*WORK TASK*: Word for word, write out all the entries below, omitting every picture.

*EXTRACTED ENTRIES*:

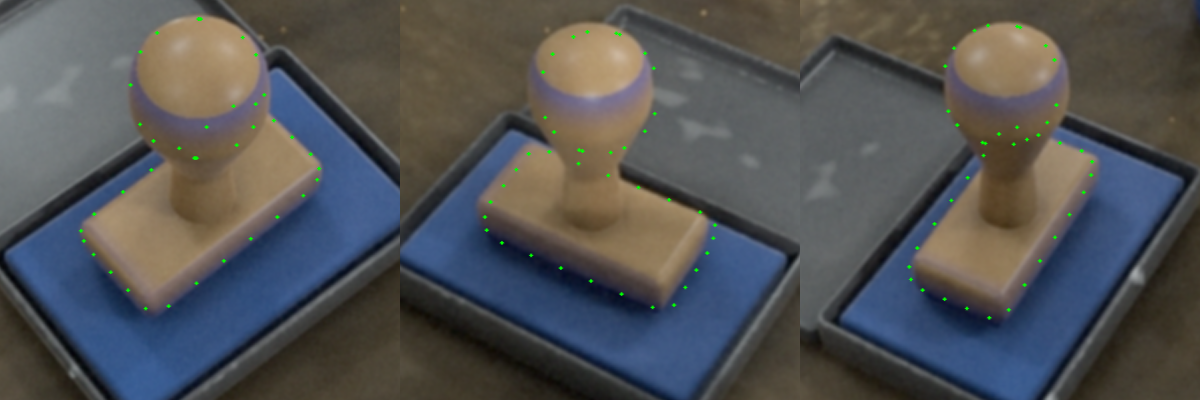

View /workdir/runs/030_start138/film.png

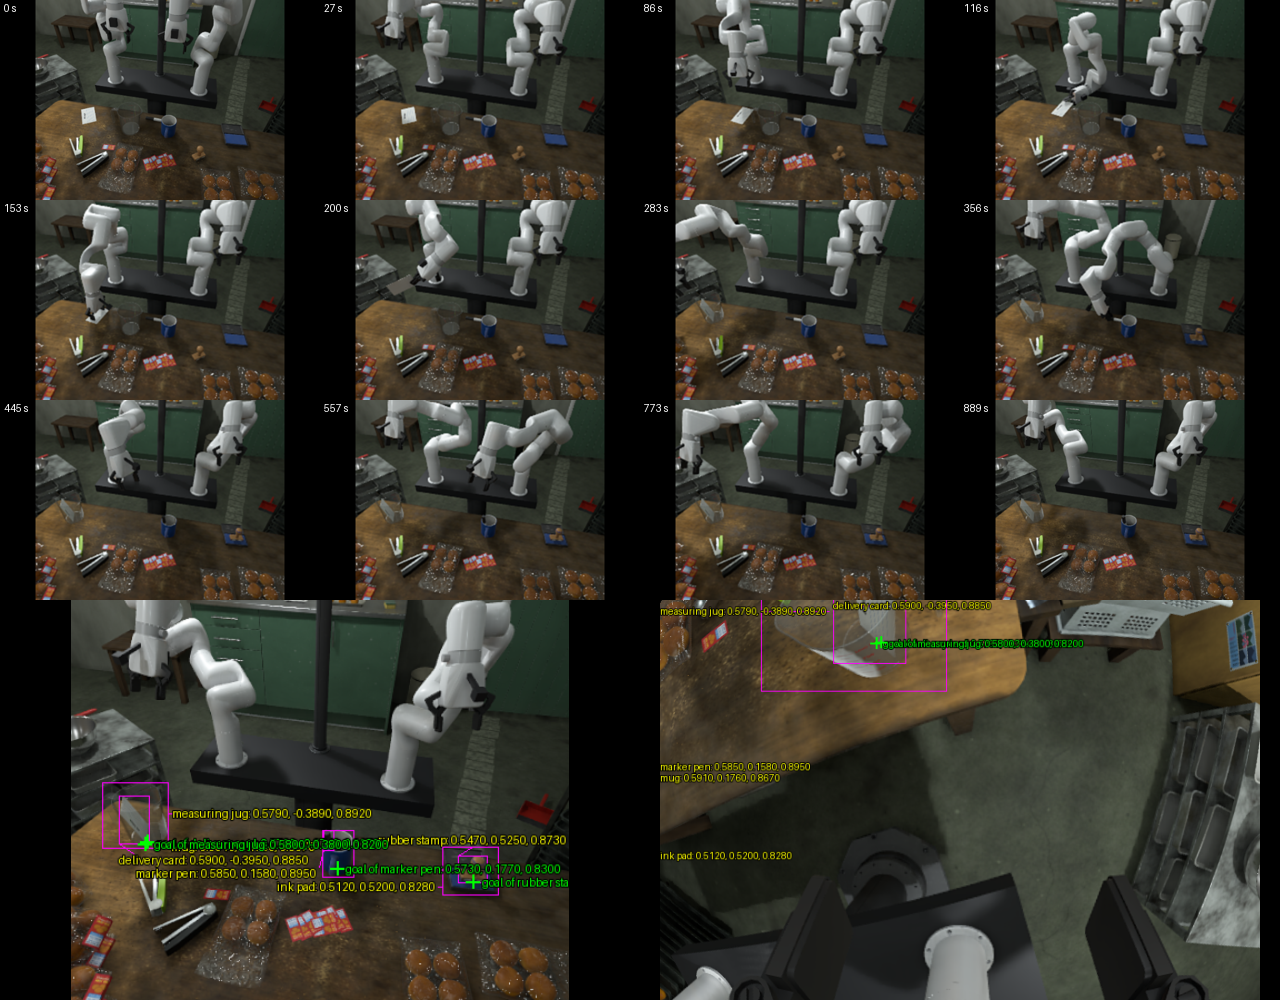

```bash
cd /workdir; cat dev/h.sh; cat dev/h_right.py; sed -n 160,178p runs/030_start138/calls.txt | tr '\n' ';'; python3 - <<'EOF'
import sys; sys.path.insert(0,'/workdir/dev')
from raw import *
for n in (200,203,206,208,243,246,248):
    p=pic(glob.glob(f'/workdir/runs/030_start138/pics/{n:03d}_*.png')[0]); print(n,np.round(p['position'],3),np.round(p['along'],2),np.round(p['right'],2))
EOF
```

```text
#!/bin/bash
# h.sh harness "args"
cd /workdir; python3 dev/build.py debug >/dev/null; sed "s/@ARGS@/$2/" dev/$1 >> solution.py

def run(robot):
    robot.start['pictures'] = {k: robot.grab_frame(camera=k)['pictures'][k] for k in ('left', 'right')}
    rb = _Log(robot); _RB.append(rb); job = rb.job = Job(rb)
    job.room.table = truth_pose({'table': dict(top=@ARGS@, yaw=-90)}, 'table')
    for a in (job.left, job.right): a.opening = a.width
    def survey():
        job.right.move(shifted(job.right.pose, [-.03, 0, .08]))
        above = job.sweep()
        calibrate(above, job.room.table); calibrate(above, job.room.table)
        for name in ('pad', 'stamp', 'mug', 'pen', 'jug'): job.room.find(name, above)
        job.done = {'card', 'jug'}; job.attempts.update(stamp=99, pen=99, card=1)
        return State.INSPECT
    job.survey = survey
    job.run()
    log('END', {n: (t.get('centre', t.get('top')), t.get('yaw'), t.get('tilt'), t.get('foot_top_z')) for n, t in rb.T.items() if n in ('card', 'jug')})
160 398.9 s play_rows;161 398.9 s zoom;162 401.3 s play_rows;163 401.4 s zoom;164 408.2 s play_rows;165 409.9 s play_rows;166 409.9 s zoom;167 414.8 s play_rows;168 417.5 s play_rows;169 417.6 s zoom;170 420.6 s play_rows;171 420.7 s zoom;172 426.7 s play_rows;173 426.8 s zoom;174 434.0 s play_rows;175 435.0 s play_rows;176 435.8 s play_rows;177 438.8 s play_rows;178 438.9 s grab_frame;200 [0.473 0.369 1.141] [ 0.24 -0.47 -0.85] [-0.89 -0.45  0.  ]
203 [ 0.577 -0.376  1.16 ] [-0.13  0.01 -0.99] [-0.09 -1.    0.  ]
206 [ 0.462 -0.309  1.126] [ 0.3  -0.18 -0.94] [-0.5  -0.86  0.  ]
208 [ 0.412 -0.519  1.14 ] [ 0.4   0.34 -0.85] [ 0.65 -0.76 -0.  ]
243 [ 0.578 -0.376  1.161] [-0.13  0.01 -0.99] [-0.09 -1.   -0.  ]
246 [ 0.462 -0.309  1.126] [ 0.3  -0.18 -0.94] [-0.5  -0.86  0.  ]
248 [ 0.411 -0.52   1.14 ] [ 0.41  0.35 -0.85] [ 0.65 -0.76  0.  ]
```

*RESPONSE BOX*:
View /workdir/runs/030_start138/film.png


```bash
cd /workdir; cat dev/h.sh; cat dev/h_right.py; sed -n 160,178p runs/030_start138/calls.txt | tr '\n' ';'; python3 - <<'EOF'
import sys; sys.path.insert(0,'/workdir/dev')
from raw import *
for n in (200,203,206,208,243,246,248):
    p=pic(glob.glob(f'/workdir/runs/030_start138/pics/{n:03d}_*.png')[0]); print(n,np.round(p['position'],3),np.round(p['along'],2),np.round(p['right'],2))
EOF
```

```text
#!/bin/bash
# h.sh harness "args"
cd /workdir; python3 dev/build.py debug >/dev/null; sed "s/@ARGS@/$2/" dev/$1 >> solution.py

def run(robot):
    robot.start['pictures'] = {k: robot.grab_frame(camera=k)['pictures'][k] for k in ('left', 'right')}
    rb = _Log(robot); _RB.append(rb); job = rb.job = Job(rb)
    job.room.table = truth_pose({'table': dict(top=@ARGS@, yaw=-90)}, 'table')
    for a in (job.left, job.right): a.opening = a.width
    def survey():
        job.right.move(shifted(job.right.pose, [-.03, 0, .08]))
        above = job.sweep()
        calibrate(above, job.room.table); calibrate(above, job.room.table)
        for name in ('pad', 'stamp', 'mug', 'pen', 'jug'): job.room.find(name, above)
        job.done = {'card', 'jug'}; job.attempts.update(stamp=99, pen=99, card=1)
        return State.INSPECT
    job.survey = survey
    job.run()
    log('END', {n: (t.get('centre', t.get('top')), t.get('yaw'), t.get('tilt'), t.get('foot_top_z')) for n, t in rb.T.items() if n in ('card', 'jug')})
160 398.9 s play_rows;161 398.9 s zoom;162 401.3 s play_rows;163 401.4 s zoom;164 408.2 s play_rows;165 409.9 s play_rows;166 409.9 s zoom;167 414.8 s play_rows;168 417.5 s play_rows;169 417.6 s zoom;170 420.6 s play_rows;171 420.7 s zoom;172 426.7 s play_rows;173 426.8 s zoom;174 434.0 s play_rows;175 435.0 s play_rows;176 435.8 s play_rows;177 438.8 s play_rows;178 438.9 s grab_frame;200 [0.473 0.369 1.141] [ 0.24 -0.47 -0.85] [-0.89 -0.45  0.  ]
203 [ 0.577 -0.376  1.16 ] [-0.13  0.01 -0.99] [-0.09 -1.    0.  ]
206 [ 0.462 -0.309  1.126] [ 0.3  -0.18 -0.94] [-0.5  -0.86  0.  ]
208 [ 0.412 -0.519  1.14 ] [ 0.4   0.34 -0.85] [ 0.65 -0.76 -0.  ]
243 [ 0.578 -0.376  1.161] [-0.13  0.01 -0.99] [-0.09 -1.   -0.  ]
246 [ 0.462 -0.309  1.126] [ 0.3  -0.18 -0.94] [-0.5  -0.86  0.  ]
248 [ 0.411 -0.52   1.14 ] [ 0.41  0.35 -0.85] [ 0.65 -0.76  0.  ]
```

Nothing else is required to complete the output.